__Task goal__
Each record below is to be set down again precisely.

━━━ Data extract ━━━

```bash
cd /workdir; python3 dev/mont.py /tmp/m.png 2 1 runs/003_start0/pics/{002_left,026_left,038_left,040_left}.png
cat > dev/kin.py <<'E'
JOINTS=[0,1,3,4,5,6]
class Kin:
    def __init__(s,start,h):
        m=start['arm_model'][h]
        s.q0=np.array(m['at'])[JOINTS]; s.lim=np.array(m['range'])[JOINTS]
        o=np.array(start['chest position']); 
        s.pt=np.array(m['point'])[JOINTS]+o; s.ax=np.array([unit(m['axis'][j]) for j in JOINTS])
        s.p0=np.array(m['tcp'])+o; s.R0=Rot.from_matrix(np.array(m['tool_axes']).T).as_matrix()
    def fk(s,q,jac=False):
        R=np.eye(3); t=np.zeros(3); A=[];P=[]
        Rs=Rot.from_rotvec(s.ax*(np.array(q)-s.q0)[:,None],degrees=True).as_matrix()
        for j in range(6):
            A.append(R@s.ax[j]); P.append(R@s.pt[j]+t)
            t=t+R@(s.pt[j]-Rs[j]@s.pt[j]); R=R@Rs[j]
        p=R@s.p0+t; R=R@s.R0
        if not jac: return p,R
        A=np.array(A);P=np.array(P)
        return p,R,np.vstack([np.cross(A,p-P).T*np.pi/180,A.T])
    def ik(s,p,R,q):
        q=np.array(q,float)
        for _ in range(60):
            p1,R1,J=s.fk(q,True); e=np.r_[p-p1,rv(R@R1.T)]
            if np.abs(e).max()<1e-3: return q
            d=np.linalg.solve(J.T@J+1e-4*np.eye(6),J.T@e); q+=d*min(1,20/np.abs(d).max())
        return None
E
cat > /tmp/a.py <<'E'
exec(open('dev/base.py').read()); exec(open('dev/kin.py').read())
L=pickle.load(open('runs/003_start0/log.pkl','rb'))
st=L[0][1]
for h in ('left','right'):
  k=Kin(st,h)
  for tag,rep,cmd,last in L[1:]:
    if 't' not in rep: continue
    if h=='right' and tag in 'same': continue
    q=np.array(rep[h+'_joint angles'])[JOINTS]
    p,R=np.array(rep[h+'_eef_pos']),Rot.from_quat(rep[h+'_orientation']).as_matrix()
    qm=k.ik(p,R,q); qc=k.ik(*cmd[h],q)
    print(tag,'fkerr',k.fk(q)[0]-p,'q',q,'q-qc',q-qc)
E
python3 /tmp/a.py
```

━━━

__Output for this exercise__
```bash
cd /workdir; python3 dev/mont.py /tmp/m.png 2 1 runs/003_start0/pics/{002_left,026_left,038_left,040_left}.png
cat > dev/kin.py <<'E'
JOINTS=[0,1,3,4,5,6]
class Kin:
    def __init__(s,start,h):
        m=start['arm_model'][h]
        s.q0=np.array(m['at'])[JOINTS]; s.lim=np.array(m['range'])[JOINTS]
        o=np.array(start['chest position']); 
        s.pt=np.array(m['point'])[JOINTS]+o; s.ax=np.array([unit(m['axis'][j]) for j in JOINTS])
        s.p0=np.array(m['tcp'])+o; s.R0=Rot.from_matrix(np.array(m['tool_axes']).T).as_matrix()
    def fk(s,q,jac=False):
        R=np.eye(3); t=np.zeros(3); A=[];P=[]
        Rs=Rot.from_rotvec(s.ax*(np.array(q)-s.q0)[:,None],degrees=True).as_matrix()
        for j in range(6):
            A.append(R@s.ax[j]); P.append(R@s.pt[j]+t)
            t=t+R@(s.pt[j]-Rs[j]@s.pt[j]); R=R@Rs[j]
        p=R@s.p0+t; R=R@s.R0
        if not jac: return p,R
        A=np.array(A);P=np.array(P)
        return p,R,np.vstack([np.cross(A,p-P).T*np.pi/180,A.T])
    def ik(s,p,R,q):
        q=np.array(q,float)
        for _ in range(60):
            p1,R1,J=s.fk(q,True); e=np.r_[p-p1,rv(R@R1.T)]
            if np.abs(e).max()<1e-3: return q
            d=np.linalg.solve(J.T@J+1e-4*np.eye(6),J.T@e); q+=d*min(1,20/np.abs(d).max())
        return None
E
cat > /tmp/a.py <<'E'
exec(open('dev/base.py').read()); exec(open('dev/kin.py').read())
L=pickle.load(open('runs/003_start0/log.pkl','rb'))
st=L[0][1]
for h in ('left','right'):
  k=Kin(st,h)
  for tag,rep,cmd,last in L[1:]:
    if 't' not in rep: continue
    if h=='right' and tag in 'same': continue
    q=np.array(rep[h+'_joint angles'])[JOINTS]
    p,R=np.array(rep[h+'_eef_pos']),Rot.from_quat(rep[h+'_orientation']).as_matrix()
    qm=k.ik(p,R,q); qc=k.ik(*cmd[h],q)
    print(tag,'fkerr',k.fk(q)[0]-p,'q',q,'q-qc',q-qc)
E
python3 /tmp/a.py
```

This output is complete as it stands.